L'attaque s'est produite vers 11H30 porte de Clichy, au nord-ouest de la capitale, avait indiqué la préfecture de police de Paris.

"Trois victimes identifiées ont été prises en charge par les secours et transportées en milieu hospitalier", a précisé la PP, sans donner plus de détail sur l'état des blessés.

"Un individu muni de deux armes blanches a fait plusieurs blessés" et "a rapidement été interpellé", a-t-elle ajouté.

Selon le ministre de l'Intérieur, le suspect "a été interpellé par un policier de la préfecture de police hors service", dont il a salué "le courage".

"Aucune" des trois femmes blessées "ne voit son pronostic vital engagé", a déclaré Laurent Nuñez à la mi-journée, lors du compte-rendu du conseil des ministres.

"Deux d'entre elles sont quand même en urgence absolue, donc sont blessées assez gravement", a-t-il ajouté. L'une a été touchée aux lombaires, l'autre à l'abdomen, a-t-il précisé.
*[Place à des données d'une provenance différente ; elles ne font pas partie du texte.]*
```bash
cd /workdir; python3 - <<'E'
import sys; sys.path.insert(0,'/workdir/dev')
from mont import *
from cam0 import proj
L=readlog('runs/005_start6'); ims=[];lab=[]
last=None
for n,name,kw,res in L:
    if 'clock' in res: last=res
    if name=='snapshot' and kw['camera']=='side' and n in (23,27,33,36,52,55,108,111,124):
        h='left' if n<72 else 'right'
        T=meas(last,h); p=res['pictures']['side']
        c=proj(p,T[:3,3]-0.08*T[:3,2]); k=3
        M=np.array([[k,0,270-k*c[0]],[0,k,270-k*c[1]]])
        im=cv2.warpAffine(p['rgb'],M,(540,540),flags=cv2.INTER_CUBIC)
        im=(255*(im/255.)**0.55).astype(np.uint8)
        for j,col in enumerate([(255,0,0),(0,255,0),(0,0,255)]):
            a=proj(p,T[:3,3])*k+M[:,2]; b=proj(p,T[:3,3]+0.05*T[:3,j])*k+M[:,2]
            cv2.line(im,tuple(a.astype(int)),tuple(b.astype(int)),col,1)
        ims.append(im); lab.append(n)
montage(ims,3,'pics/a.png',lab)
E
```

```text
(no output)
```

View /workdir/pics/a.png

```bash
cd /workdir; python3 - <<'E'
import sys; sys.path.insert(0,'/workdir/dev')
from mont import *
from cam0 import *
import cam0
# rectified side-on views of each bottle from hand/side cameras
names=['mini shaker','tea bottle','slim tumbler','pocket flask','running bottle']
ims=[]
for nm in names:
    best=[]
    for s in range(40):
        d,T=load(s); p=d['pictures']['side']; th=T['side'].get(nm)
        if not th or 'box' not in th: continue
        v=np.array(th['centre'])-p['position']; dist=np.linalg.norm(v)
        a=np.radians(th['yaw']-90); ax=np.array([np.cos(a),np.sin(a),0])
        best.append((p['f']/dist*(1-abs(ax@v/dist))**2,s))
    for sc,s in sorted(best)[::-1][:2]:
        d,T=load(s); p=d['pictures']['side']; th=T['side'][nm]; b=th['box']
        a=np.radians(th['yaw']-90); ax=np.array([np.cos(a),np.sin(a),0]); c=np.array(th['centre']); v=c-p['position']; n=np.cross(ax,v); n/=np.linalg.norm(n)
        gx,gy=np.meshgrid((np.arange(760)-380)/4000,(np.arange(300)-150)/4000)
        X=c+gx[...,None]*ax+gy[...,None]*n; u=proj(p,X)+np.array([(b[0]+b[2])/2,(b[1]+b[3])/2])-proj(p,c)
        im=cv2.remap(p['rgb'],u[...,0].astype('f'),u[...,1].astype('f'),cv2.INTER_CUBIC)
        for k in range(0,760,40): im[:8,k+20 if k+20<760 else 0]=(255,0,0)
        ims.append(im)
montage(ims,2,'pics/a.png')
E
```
Une troisième femme a été blessée plus légèrement.

Les trois victimes sont "âgées de 19, 24 ans et 36 ans", a encore dit le ministre.

Le suspect "n'a donné qu'une identité déclarative" et "tient des propos incohérents", a poursuivi M. Nuñez, qui appelle à "rester très prudent sur les mobiles de cet acte extrêmement violent".

Le parquet national antiterroriste a indiqué à l'AFP être en observation à ce stade.